Finite element system simulation

We are simulating the magnetic system using a magnetic finite element package. The magnetic field strength distri­bution on different system components shows the support­ing forces exerted on the rotor part (See Figure below).

Our first estimate is that these forces are 25 N in the radial direction and 15 N in the axial direction. We are seeking more axial stiffness of the rotor.

Contributing Graduate Students: Gangumalla Yamshi Reddy, Jayendra S. Dabahde (Auburn).

Industry Interactions: 2 [Unifi, Velcro] Academic non-NTC Interactions: 2

Project Web Address: http://www.eng.auburn.edu/~fhady/magnetic-report.htm

clip_image004

Faissal Abdel-Hady, a Research Assis­tant Professor of Textile Engineering at Auburn since 1998 and an Assistant Professor of Mechanical Engineering at Ain Shams (Egypt), earned a B.S in 1975 and M. S. in 1981 there and a Ph.D. in 1988 at Ecole Nationale Superieure des Mines de Saint Etienne (France), all in mechanical engineering. Faissal then was a manager in industrial soft­ware for Hicon France.
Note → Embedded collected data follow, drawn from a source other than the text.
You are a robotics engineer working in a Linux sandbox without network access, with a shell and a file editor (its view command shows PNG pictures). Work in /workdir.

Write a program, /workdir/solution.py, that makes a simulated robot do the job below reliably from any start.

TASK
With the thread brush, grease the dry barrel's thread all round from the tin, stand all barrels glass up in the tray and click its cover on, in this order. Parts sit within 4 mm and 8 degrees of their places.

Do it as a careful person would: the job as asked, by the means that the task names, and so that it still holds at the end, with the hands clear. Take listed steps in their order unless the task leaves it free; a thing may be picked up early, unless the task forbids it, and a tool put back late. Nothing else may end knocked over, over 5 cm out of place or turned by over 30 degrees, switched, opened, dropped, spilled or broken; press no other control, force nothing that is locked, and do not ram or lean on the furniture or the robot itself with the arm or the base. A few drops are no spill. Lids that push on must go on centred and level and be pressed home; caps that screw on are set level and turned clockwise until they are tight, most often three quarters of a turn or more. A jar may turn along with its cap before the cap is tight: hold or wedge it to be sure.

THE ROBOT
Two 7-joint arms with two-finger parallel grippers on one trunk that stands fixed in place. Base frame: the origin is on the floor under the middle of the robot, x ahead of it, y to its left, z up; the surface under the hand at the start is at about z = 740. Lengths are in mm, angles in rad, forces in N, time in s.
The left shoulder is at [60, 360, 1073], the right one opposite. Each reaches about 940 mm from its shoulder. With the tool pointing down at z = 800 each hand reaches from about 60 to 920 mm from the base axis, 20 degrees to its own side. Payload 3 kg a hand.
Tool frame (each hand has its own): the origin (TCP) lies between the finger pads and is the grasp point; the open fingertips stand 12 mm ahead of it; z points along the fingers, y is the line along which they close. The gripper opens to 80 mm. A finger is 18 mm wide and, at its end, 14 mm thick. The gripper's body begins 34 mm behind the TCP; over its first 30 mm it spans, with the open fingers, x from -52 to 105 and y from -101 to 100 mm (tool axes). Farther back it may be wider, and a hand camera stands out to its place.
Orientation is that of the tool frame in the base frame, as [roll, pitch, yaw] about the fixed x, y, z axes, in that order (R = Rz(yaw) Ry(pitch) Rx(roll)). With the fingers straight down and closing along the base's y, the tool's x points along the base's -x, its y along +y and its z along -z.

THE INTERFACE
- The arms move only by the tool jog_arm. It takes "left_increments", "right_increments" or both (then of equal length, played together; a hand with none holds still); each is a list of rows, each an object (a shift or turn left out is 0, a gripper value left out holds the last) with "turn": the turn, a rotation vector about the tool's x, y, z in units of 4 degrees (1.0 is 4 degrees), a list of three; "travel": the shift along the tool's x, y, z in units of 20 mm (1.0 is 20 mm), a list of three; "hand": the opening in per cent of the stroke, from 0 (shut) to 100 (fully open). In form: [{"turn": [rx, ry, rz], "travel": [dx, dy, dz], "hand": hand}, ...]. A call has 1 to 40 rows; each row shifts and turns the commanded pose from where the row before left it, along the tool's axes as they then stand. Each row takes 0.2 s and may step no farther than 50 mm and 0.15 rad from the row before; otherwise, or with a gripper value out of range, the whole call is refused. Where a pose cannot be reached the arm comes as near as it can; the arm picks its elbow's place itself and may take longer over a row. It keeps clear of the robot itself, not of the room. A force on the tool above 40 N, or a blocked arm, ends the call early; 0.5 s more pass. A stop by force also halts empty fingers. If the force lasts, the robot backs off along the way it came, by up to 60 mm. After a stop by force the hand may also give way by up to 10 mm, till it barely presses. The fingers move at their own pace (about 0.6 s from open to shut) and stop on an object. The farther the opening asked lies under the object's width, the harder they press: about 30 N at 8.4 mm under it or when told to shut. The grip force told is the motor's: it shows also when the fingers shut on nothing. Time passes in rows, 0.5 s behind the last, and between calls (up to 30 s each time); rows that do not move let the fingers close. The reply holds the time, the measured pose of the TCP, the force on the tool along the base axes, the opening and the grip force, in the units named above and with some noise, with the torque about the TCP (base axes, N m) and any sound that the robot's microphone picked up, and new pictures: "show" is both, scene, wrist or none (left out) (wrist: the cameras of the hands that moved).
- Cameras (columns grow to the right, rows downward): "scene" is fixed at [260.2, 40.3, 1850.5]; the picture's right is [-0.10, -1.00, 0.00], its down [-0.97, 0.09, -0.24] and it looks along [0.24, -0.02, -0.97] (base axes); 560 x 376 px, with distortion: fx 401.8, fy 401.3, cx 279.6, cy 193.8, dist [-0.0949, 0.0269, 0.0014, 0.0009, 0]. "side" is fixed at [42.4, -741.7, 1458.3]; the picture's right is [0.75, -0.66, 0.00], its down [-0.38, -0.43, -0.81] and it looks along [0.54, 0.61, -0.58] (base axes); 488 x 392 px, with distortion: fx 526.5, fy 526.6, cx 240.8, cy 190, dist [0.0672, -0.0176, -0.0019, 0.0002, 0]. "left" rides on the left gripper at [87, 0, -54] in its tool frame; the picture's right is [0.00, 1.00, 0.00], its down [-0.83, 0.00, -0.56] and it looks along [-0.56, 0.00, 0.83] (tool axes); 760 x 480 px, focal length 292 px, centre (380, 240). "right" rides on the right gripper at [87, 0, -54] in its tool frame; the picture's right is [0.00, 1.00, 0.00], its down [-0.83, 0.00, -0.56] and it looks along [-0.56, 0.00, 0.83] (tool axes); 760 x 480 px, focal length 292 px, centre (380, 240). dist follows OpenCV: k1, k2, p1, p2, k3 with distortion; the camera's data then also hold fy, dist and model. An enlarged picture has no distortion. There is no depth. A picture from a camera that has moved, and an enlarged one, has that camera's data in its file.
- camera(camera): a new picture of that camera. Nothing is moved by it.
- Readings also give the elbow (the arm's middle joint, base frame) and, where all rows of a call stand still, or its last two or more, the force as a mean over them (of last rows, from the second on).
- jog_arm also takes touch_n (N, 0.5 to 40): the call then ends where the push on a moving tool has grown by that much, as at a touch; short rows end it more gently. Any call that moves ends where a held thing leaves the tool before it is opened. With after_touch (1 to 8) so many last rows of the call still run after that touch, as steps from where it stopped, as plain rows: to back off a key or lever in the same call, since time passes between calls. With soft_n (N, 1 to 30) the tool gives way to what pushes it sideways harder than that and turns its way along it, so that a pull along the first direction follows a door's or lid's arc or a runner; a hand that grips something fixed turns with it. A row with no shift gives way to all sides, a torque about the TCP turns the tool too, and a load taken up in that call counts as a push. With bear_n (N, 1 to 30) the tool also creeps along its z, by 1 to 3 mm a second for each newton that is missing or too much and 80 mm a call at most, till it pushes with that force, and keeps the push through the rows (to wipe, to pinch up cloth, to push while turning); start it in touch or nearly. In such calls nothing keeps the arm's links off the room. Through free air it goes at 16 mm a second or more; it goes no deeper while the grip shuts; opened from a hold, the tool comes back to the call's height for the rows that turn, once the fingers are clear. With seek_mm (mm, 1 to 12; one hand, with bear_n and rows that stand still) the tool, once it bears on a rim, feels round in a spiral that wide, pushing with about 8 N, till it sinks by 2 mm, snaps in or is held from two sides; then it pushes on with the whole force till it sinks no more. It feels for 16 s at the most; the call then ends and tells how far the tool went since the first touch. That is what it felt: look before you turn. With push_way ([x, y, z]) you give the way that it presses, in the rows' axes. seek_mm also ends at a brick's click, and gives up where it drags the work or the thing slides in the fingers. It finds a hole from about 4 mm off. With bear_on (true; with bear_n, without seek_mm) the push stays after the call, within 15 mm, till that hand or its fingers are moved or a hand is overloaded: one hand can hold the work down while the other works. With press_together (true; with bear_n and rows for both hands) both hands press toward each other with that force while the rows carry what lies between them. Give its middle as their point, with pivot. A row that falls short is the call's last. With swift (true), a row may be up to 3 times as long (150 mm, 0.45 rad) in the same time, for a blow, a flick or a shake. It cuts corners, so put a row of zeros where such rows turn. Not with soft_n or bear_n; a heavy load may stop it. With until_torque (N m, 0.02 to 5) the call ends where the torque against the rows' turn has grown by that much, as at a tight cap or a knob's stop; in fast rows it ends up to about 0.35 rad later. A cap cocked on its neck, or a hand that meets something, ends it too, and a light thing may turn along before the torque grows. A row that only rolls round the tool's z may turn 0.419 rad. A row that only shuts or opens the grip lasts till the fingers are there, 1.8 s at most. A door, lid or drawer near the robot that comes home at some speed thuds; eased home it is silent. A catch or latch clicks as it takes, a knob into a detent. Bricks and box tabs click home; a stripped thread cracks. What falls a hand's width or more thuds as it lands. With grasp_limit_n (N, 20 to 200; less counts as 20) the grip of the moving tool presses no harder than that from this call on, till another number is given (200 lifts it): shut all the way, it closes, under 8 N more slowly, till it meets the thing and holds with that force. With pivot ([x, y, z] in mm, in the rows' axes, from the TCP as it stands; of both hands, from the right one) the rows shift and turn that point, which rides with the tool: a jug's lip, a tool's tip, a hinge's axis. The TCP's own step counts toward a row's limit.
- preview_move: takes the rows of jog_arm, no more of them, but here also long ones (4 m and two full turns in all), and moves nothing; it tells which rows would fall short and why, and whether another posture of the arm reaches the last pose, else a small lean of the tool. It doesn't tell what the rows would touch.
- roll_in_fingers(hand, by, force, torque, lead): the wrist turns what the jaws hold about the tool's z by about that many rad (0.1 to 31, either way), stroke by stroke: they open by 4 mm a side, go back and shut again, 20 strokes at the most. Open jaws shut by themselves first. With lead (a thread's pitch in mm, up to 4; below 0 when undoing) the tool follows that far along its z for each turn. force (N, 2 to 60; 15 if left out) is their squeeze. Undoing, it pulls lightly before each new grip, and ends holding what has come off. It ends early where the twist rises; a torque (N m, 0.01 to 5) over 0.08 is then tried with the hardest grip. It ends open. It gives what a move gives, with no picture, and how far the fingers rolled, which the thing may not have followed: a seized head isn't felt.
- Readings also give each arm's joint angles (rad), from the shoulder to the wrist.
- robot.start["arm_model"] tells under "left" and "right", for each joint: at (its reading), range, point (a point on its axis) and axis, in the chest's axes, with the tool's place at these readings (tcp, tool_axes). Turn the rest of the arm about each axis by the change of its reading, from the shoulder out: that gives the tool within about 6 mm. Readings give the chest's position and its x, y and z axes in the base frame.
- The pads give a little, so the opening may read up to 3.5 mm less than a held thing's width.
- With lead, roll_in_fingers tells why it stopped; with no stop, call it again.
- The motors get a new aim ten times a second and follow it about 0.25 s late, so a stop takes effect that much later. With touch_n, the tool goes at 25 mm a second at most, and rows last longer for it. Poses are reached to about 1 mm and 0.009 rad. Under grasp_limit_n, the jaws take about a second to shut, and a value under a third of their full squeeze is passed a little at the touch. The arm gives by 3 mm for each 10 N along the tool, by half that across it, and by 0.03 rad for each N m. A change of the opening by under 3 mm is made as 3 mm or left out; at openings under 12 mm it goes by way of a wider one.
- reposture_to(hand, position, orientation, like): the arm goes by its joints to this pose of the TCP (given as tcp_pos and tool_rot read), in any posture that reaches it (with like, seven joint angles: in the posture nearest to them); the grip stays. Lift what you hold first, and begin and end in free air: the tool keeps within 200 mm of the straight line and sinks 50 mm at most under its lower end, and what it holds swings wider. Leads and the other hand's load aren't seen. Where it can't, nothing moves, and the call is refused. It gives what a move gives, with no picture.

His research interests include thermal analysis. stress simulation, automatic control and mechatronics, mechanical compo­nents, CAD/CAM for filament wound structures, dynamic signal processing and software development.

S00-AE06, F01 -AE02*, S01 -AE32 fhady@eng.auburn.edu

(334)-844-5471 http://www.eng.auburn.edu/~fhady

clip_image006

By replacing the traveler in ring spinning
with a disc that rotates in a magnetic field,
we hope to maintain
the high quality of ring spun yarn,
but at much higher speeds.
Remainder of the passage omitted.